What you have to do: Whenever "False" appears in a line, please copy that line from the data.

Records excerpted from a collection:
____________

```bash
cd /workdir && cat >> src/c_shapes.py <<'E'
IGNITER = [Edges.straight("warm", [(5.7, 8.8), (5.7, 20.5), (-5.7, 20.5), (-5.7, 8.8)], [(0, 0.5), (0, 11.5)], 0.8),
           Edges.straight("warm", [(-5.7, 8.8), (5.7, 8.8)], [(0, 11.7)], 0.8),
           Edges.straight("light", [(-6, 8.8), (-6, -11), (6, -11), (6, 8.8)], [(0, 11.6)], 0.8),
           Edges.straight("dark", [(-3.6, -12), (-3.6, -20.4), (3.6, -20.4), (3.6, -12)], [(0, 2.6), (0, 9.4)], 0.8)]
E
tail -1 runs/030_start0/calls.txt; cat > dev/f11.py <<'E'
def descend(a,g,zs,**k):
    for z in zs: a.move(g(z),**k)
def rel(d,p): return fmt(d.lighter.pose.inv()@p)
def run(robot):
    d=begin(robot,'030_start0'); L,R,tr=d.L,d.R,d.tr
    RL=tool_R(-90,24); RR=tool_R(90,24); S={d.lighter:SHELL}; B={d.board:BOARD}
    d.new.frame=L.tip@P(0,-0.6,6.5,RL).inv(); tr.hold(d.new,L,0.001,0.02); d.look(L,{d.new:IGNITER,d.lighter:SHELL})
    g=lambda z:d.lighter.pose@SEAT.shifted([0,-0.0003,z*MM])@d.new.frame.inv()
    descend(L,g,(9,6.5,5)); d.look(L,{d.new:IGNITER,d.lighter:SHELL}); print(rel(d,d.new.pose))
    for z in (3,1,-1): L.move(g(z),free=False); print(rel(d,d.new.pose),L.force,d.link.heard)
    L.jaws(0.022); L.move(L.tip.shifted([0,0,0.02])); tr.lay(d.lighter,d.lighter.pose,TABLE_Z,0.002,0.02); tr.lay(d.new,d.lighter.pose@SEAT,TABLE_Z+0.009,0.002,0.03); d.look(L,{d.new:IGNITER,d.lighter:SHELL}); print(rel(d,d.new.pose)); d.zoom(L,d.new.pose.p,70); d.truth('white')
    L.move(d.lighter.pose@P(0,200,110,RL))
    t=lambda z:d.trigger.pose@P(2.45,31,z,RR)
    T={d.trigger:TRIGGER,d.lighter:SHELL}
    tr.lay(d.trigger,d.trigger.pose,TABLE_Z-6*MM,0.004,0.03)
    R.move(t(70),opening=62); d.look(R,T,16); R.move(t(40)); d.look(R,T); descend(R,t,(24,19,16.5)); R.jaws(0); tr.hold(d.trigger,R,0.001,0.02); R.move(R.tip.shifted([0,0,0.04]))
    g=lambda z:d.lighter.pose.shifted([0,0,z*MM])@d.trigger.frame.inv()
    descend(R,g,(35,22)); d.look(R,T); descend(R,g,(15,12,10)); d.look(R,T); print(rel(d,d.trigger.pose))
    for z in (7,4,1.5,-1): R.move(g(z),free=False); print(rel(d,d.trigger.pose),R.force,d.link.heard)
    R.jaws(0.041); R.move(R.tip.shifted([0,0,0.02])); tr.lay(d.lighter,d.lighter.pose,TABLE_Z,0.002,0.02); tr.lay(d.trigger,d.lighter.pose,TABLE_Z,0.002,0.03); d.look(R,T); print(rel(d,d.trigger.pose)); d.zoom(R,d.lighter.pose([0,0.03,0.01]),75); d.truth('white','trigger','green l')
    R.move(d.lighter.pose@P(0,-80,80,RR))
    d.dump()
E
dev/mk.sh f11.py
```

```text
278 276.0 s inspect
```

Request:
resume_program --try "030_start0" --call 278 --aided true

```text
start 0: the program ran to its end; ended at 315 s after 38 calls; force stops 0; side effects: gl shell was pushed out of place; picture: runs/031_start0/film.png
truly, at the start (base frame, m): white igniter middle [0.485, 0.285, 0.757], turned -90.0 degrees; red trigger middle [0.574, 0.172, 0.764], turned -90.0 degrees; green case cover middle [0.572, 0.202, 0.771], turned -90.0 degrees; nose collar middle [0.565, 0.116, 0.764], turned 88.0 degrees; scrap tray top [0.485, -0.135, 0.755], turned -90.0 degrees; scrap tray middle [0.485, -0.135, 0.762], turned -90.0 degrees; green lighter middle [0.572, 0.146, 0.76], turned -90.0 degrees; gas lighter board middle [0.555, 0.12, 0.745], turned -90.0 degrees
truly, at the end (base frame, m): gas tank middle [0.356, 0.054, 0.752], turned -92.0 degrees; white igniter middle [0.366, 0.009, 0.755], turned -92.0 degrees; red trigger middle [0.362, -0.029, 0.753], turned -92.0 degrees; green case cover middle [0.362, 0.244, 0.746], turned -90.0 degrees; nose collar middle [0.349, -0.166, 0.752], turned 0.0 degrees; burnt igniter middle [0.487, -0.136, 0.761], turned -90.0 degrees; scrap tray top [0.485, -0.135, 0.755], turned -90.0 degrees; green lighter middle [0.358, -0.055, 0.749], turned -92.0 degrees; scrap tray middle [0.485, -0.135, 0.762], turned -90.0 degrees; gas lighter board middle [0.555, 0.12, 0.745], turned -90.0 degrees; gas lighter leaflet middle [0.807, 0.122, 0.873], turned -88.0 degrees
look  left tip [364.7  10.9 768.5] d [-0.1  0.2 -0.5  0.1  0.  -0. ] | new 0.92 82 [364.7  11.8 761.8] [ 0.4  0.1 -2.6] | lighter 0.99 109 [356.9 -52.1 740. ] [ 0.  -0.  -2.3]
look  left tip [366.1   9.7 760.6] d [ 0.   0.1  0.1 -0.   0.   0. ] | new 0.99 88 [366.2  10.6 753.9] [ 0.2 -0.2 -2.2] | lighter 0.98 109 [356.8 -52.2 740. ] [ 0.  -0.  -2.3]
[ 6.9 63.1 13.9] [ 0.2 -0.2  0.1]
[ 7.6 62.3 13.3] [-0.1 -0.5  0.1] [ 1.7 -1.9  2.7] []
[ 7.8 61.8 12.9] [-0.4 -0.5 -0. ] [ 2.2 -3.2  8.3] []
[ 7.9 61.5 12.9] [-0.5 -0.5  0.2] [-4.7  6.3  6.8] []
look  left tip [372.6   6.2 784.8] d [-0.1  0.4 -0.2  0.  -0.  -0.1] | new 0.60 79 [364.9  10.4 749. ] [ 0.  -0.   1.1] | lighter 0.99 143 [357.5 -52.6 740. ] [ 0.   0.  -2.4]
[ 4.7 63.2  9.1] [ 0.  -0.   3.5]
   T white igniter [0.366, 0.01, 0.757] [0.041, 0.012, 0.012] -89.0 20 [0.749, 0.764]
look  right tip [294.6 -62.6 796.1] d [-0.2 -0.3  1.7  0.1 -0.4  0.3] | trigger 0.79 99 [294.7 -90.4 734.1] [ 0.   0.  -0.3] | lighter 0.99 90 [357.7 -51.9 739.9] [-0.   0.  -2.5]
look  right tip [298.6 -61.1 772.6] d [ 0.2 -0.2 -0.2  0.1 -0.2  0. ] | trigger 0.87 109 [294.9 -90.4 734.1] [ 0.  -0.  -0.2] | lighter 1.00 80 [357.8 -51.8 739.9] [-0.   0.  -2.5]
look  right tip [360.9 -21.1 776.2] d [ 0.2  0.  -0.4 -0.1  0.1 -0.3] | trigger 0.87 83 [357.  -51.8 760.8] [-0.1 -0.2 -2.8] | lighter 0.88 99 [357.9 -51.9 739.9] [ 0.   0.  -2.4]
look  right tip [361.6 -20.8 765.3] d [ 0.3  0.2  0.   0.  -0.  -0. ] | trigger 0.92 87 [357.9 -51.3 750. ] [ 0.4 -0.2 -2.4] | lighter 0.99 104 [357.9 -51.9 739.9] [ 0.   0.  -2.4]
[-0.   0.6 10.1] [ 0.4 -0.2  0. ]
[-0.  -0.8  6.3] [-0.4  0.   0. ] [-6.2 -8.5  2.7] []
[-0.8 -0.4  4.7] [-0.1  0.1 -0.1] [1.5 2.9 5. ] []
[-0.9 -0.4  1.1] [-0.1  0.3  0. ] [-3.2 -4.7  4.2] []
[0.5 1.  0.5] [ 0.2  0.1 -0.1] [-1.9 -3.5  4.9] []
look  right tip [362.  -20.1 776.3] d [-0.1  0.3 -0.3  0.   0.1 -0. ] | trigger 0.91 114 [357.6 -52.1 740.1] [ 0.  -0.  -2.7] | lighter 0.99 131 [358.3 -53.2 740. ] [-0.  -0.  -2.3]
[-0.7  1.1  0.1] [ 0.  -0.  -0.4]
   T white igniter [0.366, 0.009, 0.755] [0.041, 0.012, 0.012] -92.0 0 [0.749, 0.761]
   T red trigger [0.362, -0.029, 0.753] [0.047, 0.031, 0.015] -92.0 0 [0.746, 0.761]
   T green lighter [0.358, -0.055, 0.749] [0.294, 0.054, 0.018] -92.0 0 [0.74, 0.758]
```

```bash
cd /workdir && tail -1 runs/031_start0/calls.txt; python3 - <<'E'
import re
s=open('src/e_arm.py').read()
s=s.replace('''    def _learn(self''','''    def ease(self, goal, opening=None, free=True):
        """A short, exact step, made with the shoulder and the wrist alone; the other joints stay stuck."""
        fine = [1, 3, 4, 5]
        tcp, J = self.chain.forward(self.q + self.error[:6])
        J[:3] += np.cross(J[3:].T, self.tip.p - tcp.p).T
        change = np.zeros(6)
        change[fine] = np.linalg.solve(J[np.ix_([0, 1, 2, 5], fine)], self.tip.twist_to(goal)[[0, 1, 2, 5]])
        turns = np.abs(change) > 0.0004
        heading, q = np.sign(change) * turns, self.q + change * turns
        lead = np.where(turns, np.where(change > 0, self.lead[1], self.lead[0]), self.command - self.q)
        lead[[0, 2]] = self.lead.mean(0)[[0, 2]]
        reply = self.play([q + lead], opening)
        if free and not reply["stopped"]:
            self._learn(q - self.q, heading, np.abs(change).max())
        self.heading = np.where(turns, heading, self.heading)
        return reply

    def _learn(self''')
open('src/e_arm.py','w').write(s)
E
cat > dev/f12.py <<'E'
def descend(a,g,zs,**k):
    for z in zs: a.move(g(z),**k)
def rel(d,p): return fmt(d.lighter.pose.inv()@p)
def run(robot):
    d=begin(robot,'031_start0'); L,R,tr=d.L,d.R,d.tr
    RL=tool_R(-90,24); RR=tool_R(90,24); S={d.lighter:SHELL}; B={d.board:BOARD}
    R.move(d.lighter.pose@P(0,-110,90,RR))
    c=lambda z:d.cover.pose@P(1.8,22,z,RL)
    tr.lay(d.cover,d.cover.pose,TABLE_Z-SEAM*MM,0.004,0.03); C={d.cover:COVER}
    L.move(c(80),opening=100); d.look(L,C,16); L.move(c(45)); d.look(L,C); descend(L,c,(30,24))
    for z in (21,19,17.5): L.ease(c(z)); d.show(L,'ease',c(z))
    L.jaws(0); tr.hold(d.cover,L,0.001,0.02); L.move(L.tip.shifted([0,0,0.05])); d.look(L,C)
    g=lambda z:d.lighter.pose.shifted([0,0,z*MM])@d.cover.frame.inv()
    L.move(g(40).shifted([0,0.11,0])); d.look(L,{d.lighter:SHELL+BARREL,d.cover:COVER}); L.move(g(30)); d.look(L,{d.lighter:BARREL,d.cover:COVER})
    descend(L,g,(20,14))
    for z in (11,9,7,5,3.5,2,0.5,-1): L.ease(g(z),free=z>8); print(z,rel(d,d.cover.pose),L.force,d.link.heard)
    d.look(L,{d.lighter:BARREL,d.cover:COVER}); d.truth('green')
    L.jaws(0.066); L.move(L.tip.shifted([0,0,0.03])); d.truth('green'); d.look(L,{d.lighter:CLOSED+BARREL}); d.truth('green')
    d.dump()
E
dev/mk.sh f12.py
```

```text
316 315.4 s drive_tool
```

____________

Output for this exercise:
    for z in (3,1,-1): L.move(g(z),free=False); print(rel(d,d.new.pose),L.force,d.link.heard)
    for z in (7,4,1.5,-1): R.move(g(z),free=False); print(rel(d,d.trigger.pose),R.force,d.link.heard)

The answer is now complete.